Outwitting Squirrels
Space Cadet, 01/02/2001
A roar of steam marks their arrival
They open up the airship's doorway
Preparing for their bloody reprisal...
The bloodthirsty vengeful Squirrels of Norway.
One by one the squirrels march out
Plummeting to the ground below
Their parachutes open, they give a war shout
While sipping glasses of Red Bordeaux
Source:The Changing of the Squirrels
#2, author unknown, from a Geocities.com page that sadly no longer
exists.
In France, the incitement of hatred is illegal. I can only guess
that the French authorities have not come across the wealth of
anti-squirrel propaganda which is awash on the internet. There are
numerous hate sites and Yahoo! even hosts auctions selling squirrel
memorabilia.
Bill Adler Jr.'s site, OutwittingSquirrels.com,
begins the crusade against the fluffy-tailed rodents. Bill
logically asks, "If we can't outwit squirrels, which have brains
the size of peanuts, how can we expect to get an astronaut to
Mars?"
"Are we going to stand there and let squirrels run our lives?,"
he continues. "The answer must be no. And so, Outwitting Squirrels:
101 Cunning Stratagems to Reduce Dramatically the Egregious
Misappropriation of Seed From Your Birdfeeder by Squirrels was
born." Buy his manifesto, curiously priced at $9.56 on
Amazon.com (Average customer rating: four-and-a-half
stars).
The synopsis reads: "From spooker poles and Perrier bottles to
water bombs and cayenne pepper, Bill Adler, Jr., has tried every
conceivable method to rid his backyard of these fluffy gluttonous
rodents. Revised and even craftier than the first edition, which
sold over 100,000 copies..." This is followed by rave reviews from
The New York Times and Rosie O'Donnell, no less.

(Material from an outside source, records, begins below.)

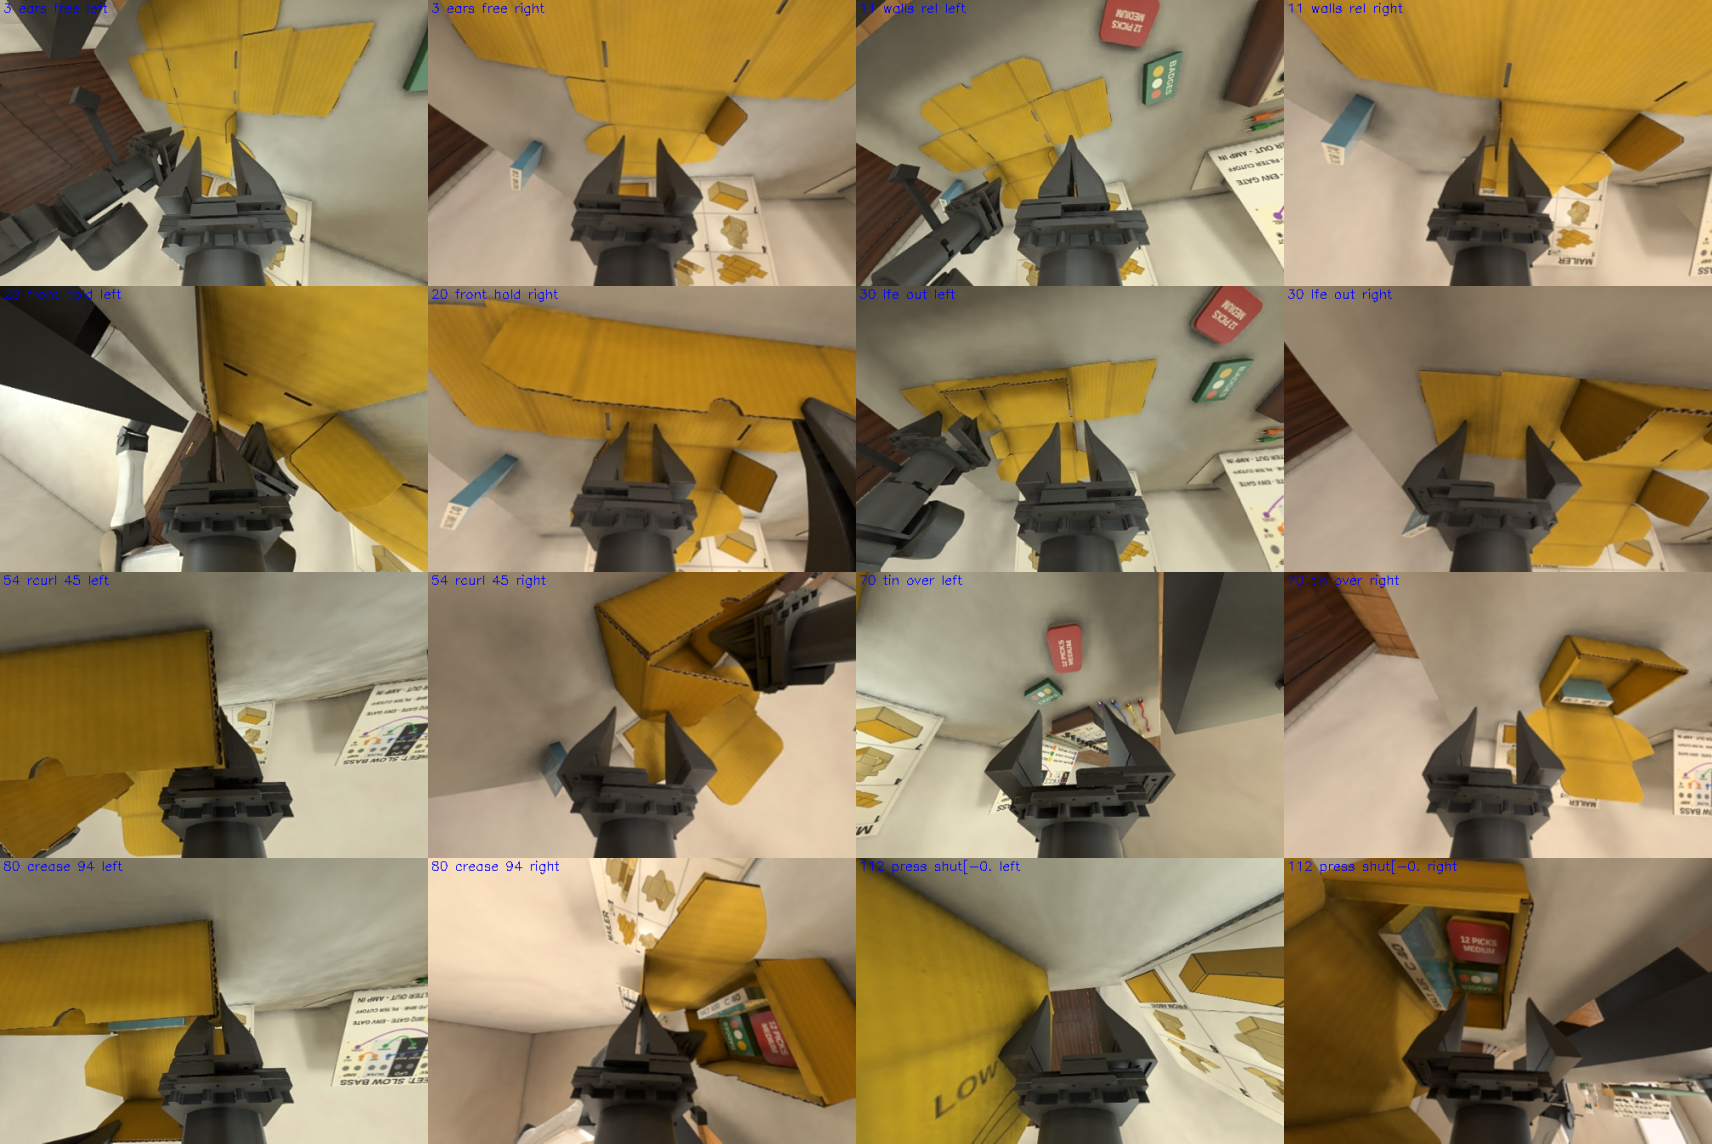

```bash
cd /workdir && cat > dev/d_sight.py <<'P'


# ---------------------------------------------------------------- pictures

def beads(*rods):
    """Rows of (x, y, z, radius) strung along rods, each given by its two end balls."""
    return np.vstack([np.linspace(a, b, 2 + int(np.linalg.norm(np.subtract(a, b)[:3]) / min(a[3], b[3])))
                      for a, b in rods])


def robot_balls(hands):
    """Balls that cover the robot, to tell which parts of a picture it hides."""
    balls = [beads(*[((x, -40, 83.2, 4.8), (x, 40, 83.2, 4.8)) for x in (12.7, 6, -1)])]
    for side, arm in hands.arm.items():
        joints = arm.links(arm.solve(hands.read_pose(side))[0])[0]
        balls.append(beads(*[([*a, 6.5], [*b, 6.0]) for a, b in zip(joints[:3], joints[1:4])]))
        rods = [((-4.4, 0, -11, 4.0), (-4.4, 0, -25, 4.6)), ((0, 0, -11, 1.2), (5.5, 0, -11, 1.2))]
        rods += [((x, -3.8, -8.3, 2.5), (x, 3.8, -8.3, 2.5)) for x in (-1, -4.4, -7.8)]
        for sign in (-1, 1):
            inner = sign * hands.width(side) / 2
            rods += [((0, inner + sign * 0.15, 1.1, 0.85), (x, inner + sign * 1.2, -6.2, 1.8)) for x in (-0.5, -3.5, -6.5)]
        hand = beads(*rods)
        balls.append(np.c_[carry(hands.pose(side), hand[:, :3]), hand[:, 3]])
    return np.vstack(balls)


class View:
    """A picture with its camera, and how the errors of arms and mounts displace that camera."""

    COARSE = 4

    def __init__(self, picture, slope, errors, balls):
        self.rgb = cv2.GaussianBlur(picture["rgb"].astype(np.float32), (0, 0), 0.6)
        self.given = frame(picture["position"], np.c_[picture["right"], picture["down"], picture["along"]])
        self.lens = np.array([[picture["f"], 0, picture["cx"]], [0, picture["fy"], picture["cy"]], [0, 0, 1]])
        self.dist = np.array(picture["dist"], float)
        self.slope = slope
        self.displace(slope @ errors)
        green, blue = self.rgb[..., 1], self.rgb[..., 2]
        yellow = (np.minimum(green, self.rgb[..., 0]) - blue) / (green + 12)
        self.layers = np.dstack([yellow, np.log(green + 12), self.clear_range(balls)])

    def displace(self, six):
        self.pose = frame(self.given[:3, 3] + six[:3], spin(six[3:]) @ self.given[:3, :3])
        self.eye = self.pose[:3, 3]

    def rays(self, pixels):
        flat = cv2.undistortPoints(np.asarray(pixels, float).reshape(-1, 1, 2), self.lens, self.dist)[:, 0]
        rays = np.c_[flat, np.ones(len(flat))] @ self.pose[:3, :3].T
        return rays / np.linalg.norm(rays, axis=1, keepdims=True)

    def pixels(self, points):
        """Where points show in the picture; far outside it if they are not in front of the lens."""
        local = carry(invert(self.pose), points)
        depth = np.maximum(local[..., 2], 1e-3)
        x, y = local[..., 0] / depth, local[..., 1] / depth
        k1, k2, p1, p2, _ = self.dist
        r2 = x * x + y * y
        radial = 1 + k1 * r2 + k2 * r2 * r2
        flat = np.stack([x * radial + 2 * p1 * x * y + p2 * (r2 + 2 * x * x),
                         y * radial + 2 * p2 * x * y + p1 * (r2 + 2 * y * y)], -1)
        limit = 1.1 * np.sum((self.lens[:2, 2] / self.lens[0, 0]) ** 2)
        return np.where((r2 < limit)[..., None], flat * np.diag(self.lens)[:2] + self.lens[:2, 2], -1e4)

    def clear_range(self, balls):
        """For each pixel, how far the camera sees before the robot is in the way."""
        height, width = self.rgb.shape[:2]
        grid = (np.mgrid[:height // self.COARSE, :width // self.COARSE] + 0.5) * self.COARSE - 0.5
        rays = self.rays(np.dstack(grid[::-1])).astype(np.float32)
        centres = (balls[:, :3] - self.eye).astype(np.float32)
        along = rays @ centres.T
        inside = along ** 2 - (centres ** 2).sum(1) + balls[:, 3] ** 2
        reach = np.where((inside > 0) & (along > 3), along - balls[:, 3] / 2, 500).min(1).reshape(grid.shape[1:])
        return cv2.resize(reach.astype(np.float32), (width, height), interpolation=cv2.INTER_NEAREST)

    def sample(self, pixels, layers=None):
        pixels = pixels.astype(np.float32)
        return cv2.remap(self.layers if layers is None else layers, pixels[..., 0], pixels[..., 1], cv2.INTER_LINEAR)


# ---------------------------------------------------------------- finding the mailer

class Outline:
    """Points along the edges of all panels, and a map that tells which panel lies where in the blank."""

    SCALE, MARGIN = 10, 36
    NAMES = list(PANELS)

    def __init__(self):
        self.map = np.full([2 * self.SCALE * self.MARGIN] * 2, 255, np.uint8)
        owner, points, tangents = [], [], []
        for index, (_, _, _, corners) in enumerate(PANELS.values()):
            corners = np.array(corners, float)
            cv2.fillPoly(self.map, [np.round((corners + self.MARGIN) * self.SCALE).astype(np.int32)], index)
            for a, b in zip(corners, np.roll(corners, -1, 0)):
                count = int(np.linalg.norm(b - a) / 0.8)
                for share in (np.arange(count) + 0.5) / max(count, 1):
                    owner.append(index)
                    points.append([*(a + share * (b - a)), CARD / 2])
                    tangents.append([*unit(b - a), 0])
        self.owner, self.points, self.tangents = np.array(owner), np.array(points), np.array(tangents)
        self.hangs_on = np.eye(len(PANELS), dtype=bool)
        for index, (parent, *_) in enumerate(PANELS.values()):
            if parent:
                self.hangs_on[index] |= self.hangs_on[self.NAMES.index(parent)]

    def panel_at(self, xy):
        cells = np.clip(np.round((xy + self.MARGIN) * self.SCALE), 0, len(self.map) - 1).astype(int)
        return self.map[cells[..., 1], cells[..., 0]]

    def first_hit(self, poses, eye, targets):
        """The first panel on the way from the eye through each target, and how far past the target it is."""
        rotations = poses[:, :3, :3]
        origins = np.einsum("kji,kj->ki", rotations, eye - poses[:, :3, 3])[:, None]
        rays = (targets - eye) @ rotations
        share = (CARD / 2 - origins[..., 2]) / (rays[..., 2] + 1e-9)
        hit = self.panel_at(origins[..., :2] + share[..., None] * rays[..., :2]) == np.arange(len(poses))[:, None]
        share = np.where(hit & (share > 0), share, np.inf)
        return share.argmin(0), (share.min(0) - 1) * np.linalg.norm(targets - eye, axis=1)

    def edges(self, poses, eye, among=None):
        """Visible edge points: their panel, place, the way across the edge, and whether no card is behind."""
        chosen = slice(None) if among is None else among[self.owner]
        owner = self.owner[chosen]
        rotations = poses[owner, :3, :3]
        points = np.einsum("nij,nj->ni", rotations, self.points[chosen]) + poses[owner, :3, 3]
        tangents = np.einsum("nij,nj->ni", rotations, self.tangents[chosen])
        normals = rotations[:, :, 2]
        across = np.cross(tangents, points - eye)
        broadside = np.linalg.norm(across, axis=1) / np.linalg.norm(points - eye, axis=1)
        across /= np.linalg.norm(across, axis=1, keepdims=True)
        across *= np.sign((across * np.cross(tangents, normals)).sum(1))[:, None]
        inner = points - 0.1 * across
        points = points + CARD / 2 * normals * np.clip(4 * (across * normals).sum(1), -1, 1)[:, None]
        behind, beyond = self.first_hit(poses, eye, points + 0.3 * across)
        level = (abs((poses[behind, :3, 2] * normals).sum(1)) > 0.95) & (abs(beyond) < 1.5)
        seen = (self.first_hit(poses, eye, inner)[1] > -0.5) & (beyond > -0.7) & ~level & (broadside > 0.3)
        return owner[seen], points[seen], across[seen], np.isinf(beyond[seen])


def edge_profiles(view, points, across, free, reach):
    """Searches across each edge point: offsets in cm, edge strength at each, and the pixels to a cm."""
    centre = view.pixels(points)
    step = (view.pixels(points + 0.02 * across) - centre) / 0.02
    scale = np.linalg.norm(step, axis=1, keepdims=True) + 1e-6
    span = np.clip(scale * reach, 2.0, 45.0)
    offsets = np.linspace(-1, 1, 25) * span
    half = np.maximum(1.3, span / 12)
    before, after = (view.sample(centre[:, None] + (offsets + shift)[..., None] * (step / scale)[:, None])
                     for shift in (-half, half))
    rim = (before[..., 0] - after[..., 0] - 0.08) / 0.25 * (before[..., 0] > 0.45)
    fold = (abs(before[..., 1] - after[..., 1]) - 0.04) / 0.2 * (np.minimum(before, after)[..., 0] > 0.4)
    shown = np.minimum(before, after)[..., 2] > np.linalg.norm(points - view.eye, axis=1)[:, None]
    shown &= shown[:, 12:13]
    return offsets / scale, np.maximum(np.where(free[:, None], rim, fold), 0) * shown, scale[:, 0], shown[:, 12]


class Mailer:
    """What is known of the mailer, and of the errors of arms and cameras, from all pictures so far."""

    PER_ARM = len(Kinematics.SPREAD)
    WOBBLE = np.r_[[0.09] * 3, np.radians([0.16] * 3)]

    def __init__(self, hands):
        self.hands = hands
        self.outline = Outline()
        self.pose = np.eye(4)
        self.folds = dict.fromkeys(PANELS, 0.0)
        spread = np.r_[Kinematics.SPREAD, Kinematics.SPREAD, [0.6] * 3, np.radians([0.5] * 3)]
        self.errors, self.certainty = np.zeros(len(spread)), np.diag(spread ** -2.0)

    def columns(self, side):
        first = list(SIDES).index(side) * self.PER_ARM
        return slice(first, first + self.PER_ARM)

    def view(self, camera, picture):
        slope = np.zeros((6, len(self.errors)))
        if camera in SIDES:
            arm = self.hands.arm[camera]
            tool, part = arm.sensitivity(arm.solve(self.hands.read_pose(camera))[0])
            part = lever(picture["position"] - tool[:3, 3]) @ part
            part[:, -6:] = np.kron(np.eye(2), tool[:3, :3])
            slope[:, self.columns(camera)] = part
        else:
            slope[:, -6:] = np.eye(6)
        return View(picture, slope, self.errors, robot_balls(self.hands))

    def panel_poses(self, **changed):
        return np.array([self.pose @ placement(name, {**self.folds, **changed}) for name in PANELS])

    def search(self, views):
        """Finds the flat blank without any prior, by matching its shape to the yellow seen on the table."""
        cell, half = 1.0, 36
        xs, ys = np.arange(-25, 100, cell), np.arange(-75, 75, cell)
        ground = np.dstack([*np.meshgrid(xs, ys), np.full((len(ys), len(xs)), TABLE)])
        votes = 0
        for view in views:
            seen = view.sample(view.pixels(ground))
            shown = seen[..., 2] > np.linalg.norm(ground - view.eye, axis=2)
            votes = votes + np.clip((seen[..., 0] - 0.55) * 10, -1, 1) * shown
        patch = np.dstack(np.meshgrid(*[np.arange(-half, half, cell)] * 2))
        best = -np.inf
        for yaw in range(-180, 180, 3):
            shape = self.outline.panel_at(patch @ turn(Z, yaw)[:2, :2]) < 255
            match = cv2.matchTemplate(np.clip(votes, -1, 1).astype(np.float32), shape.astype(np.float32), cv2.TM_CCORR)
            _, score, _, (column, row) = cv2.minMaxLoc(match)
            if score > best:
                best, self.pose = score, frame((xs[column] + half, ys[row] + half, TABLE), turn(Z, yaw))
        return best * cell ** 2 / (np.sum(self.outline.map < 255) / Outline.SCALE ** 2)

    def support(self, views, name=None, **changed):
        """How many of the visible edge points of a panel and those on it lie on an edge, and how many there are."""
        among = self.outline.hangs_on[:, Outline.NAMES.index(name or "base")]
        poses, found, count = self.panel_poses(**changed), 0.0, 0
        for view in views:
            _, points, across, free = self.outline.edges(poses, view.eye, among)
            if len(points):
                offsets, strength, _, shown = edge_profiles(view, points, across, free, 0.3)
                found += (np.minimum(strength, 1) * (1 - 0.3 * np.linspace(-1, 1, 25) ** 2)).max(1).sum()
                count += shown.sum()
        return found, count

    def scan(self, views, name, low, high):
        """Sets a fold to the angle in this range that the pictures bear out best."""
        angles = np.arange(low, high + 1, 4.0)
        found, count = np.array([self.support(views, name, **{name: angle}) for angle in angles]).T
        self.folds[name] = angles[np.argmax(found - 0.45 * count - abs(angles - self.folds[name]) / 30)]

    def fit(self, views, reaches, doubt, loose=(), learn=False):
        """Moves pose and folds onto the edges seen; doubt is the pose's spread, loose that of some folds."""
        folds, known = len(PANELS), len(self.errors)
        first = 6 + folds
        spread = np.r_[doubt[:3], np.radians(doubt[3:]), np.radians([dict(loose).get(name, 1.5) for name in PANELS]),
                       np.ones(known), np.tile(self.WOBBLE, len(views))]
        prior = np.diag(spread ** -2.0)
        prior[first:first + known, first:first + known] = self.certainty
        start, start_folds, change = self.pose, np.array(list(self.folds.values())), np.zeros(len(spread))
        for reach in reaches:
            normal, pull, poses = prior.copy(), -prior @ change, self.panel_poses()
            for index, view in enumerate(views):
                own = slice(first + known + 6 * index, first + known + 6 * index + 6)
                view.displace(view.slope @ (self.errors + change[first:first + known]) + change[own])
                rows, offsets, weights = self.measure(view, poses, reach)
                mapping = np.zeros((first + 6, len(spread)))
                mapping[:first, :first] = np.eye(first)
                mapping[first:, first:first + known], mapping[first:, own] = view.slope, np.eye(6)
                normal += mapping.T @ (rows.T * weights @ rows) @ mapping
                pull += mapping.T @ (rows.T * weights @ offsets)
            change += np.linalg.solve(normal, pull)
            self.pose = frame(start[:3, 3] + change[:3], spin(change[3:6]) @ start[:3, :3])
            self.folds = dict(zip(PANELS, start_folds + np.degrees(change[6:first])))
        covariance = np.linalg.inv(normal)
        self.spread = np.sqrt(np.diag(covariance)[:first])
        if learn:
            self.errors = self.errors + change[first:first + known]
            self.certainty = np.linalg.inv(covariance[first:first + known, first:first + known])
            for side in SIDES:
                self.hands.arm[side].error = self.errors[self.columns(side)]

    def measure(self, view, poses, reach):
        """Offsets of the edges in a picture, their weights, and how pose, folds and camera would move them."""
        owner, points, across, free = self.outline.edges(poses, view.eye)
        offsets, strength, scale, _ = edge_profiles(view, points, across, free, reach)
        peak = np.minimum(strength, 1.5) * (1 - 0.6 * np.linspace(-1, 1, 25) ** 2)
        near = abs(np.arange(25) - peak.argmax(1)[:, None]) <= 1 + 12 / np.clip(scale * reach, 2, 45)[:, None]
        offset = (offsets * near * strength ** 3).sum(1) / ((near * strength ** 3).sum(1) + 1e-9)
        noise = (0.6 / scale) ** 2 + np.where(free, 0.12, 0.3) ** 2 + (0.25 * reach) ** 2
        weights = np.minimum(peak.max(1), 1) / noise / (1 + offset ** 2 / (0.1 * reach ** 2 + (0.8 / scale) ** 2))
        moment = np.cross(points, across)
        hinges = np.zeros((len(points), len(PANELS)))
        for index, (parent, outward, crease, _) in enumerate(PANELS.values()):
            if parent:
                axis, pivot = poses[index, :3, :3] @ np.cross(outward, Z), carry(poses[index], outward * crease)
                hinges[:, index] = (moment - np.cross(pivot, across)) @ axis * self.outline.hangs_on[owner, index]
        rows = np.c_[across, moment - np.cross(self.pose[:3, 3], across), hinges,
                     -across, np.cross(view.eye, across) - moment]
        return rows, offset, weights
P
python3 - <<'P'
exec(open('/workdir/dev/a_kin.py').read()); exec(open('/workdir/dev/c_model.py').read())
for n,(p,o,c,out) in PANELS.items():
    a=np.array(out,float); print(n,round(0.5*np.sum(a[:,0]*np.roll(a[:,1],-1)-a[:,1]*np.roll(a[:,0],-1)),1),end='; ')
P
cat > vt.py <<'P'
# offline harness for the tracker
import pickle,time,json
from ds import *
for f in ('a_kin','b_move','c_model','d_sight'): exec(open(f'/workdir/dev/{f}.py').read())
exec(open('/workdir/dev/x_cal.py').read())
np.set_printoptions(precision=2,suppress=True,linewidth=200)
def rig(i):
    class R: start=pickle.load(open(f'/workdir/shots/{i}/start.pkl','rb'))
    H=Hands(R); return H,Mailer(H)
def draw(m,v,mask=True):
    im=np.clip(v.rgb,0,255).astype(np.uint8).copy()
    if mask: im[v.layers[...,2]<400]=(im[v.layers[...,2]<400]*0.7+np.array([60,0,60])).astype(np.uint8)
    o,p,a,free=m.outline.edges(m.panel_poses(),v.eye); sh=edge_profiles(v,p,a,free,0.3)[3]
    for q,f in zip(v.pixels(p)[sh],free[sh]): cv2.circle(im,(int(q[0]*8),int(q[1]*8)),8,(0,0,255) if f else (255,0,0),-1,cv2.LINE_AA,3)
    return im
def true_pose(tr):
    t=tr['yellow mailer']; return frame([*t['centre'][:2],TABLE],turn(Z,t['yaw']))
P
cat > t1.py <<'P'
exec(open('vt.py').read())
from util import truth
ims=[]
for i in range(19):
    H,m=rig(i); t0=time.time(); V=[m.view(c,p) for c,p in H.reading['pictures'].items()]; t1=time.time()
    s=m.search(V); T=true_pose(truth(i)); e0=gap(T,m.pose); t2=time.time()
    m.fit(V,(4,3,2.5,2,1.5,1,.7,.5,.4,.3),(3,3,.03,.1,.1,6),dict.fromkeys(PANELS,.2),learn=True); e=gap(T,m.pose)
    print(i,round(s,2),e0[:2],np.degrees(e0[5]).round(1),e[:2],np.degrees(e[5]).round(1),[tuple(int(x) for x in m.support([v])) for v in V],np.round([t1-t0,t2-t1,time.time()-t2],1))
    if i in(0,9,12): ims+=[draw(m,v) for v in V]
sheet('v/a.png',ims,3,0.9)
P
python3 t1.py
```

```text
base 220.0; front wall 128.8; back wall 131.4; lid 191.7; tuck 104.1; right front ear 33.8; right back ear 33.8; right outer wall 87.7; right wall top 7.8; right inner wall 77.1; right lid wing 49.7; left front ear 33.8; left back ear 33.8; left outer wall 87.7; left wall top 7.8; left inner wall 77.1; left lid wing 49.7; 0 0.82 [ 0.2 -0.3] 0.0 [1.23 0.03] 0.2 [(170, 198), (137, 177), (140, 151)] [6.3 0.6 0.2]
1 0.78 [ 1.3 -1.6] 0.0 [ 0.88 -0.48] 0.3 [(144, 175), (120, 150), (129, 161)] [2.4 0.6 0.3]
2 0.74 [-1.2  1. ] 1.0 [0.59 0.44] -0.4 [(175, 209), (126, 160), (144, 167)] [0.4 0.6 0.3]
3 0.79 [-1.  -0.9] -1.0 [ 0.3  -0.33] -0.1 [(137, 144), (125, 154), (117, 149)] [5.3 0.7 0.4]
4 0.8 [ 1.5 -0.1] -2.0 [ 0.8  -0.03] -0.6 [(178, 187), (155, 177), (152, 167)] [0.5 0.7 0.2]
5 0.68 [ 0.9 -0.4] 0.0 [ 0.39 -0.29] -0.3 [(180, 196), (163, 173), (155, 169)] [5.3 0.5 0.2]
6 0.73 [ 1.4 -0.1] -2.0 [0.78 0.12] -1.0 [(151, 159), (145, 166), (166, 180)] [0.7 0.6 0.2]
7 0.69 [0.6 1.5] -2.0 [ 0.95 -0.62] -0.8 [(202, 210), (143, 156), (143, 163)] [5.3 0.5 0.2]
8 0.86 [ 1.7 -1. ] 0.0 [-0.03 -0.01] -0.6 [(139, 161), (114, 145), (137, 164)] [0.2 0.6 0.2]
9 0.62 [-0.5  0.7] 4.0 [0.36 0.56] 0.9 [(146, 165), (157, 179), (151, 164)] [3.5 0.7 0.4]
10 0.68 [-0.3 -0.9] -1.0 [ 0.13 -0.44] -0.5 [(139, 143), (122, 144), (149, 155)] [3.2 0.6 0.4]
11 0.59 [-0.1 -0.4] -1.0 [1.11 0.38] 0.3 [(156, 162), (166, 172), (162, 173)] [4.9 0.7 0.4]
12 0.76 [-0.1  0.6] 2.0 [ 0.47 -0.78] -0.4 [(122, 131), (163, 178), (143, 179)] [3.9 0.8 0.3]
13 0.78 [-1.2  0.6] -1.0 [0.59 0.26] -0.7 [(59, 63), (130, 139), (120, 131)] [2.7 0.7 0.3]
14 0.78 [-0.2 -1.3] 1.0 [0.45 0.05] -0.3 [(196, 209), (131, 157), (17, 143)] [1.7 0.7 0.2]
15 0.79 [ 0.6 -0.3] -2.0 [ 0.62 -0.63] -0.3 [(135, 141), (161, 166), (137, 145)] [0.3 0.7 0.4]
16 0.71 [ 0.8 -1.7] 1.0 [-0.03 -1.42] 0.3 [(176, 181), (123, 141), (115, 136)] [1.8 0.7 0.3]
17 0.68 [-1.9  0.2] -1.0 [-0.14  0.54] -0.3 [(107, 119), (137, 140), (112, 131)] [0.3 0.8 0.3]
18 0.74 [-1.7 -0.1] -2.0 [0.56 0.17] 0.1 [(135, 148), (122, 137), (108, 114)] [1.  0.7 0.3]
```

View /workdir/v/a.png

I think it's fair to say that Bill really does hate his
squirrels. But at ScarySquirrel.org, site
patriots hate the little critters even more. Note that Bill went
only as far as the cayenne pepper. At ScarySquirrel.org, they go
all the way. To exorcism. You can read over 50 "Mystical Squirrel
Sightings" on this site, such as Patriot Kim's story of being
knocked out by a squirrel and then seeing a vision of it while
unconscious. "I don't know what the squirrel was trying to tell
me," writes Patriot Kim, "but I'm sure it was some sort of threat
or terrible squirrel curse."
In answer to Patriot Kim's concerns, the anti-squirrel gurus
say: "Many skwerlhuggers believe that, someday, a nice squirrel
from Heaven will come, and these are the final days before the
Armaggedon. But as one Patriot suggested, if there are bushytails
in Heaven, it's because angels have to eat, too." Yikes.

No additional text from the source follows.